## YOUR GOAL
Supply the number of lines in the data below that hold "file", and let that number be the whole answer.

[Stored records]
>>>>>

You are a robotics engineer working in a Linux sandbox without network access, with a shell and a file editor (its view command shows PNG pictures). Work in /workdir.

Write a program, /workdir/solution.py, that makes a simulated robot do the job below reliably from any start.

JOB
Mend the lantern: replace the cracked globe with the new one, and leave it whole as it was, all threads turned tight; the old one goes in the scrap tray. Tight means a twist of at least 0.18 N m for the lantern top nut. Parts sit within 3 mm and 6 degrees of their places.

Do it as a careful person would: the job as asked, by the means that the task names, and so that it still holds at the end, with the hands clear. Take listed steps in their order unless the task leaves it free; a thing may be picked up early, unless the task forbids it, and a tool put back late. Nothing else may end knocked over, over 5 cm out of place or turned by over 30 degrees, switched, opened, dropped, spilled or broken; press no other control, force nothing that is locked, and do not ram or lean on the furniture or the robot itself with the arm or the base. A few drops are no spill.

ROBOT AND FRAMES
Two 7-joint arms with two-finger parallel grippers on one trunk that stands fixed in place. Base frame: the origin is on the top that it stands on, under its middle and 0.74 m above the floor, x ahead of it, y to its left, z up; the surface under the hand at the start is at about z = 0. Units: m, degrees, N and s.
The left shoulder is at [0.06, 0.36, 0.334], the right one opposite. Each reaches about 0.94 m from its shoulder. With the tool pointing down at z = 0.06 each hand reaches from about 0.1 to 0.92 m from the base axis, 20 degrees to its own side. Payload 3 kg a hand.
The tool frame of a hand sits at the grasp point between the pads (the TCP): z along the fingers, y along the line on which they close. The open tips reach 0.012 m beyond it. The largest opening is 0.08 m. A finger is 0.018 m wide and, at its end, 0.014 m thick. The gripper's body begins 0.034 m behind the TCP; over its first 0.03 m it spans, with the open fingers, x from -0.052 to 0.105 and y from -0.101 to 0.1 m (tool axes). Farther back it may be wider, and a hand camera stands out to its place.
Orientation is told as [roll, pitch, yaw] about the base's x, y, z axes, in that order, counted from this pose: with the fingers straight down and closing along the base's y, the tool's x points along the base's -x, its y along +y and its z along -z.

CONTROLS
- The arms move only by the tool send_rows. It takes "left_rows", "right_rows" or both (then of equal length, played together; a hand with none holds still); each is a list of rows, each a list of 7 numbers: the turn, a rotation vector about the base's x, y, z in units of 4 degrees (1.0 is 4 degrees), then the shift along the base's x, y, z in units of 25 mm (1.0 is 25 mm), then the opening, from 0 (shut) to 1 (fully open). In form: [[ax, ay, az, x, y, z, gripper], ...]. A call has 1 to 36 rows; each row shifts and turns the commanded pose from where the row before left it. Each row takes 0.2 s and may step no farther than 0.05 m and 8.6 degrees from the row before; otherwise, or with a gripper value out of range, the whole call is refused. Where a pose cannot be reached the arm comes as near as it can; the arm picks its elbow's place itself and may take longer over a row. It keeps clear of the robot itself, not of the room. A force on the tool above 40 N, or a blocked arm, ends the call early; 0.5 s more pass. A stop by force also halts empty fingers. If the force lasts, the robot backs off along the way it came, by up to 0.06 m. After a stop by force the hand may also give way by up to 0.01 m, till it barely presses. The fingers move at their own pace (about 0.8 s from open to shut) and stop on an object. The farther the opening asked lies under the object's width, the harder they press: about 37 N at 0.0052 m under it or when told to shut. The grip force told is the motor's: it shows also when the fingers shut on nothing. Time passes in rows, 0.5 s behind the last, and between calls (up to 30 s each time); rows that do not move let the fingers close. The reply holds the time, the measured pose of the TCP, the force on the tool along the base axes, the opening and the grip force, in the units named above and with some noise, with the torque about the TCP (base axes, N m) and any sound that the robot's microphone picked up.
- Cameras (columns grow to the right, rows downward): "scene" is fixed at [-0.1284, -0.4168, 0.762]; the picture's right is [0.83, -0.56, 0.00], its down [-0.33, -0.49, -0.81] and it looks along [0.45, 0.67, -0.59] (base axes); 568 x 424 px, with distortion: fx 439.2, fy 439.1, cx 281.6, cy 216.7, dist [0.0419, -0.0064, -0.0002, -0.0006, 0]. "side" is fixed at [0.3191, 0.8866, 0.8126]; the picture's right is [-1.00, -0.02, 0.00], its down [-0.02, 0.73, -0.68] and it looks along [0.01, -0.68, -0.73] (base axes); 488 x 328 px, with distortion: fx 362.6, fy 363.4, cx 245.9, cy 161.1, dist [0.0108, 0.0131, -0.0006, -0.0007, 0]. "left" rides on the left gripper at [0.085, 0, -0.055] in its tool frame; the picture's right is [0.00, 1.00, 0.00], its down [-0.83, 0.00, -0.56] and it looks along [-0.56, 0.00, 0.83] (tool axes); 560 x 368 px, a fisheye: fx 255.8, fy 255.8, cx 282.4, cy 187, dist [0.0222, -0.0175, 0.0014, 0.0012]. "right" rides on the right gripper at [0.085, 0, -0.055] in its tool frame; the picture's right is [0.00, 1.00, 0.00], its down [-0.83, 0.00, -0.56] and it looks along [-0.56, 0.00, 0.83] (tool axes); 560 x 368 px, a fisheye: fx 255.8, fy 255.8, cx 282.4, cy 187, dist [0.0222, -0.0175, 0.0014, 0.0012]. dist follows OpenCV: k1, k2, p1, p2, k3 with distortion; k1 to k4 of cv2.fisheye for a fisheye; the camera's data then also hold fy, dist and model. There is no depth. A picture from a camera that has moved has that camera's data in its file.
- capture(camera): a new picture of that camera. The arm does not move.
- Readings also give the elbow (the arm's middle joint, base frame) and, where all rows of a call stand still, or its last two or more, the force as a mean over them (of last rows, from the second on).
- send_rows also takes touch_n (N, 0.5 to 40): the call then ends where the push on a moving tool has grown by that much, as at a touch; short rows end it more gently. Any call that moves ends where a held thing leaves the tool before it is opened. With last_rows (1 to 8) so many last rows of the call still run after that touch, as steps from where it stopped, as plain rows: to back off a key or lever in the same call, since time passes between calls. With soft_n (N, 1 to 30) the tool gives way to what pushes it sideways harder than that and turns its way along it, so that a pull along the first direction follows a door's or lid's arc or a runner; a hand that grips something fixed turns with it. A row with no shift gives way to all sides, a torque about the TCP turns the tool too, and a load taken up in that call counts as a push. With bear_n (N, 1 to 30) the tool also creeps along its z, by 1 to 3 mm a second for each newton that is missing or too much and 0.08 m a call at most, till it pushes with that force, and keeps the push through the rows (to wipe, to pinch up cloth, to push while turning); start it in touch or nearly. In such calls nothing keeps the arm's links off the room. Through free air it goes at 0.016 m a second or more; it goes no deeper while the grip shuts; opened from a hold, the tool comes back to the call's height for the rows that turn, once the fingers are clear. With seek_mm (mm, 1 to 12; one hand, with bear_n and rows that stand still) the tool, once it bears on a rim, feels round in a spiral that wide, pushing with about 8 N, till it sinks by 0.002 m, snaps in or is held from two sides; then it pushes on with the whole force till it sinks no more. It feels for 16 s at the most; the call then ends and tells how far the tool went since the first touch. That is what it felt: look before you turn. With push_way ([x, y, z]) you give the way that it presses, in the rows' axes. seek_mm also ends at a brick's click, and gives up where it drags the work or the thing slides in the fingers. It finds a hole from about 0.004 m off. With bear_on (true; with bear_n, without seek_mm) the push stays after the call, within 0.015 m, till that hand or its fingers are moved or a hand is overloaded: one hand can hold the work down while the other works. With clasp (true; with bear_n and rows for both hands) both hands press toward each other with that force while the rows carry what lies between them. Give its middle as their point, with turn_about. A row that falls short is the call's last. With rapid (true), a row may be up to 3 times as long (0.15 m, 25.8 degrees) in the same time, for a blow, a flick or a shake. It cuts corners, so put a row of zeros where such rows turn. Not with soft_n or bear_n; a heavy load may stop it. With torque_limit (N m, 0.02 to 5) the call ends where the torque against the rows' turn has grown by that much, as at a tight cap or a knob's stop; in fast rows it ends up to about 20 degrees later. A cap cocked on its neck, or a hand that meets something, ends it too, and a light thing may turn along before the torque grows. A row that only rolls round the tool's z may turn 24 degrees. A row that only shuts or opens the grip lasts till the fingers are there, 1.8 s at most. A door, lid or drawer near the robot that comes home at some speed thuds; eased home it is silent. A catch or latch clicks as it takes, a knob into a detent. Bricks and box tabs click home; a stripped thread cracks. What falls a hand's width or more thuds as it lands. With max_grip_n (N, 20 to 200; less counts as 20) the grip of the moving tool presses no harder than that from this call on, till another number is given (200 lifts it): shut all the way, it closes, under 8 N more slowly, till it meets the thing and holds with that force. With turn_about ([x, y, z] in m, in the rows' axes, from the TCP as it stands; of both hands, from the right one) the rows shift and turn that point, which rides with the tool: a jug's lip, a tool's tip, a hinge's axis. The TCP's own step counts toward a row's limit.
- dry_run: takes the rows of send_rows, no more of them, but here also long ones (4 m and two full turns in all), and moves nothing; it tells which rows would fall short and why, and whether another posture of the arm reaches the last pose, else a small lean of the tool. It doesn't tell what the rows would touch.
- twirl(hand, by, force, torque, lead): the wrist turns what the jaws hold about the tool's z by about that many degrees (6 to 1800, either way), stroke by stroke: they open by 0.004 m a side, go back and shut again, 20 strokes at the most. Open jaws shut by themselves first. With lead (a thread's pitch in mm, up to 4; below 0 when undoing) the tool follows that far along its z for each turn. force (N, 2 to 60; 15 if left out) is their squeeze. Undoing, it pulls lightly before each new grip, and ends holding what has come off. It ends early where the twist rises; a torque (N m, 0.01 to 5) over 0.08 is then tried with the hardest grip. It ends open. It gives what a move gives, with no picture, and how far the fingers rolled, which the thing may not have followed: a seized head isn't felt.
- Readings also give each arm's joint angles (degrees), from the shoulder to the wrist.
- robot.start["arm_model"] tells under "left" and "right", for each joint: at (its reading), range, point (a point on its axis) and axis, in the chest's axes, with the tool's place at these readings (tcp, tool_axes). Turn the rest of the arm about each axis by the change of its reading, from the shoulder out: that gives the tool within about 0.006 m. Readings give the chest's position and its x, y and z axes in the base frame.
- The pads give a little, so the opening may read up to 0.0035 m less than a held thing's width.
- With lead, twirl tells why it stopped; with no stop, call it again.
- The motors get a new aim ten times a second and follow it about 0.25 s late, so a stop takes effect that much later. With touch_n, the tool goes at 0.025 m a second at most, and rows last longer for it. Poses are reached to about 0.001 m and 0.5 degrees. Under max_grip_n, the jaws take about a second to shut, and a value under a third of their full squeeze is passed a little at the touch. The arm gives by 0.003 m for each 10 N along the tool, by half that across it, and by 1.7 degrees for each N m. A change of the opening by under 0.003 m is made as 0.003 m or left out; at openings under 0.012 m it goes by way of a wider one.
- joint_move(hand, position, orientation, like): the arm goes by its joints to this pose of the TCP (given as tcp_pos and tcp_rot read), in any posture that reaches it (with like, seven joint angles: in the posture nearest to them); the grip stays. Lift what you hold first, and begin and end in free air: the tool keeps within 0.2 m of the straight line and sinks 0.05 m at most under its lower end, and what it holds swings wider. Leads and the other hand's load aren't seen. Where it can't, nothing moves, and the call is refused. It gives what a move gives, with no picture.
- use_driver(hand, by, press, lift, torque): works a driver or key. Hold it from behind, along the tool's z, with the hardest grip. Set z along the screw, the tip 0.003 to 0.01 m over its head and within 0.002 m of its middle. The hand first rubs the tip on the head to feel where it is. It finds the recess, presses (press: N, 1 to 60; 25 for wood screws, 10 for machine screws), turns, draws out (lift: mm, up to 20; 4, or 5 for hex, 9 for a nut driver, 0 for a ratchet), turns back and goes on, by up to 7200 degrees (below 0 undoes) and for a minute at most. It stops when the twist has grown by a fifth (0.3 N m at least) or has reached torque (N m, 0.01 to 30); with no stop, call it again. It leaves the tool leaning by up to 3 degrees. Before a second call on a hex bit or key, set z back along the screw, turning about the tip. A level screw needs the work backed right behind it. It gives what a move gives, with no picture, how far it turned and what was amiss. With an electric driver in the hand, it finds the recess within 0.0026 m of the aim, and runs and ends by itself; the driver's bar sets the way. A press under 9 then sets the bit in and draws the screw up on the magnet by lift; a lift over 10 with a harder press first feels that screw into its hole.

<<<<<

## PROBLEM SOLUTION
2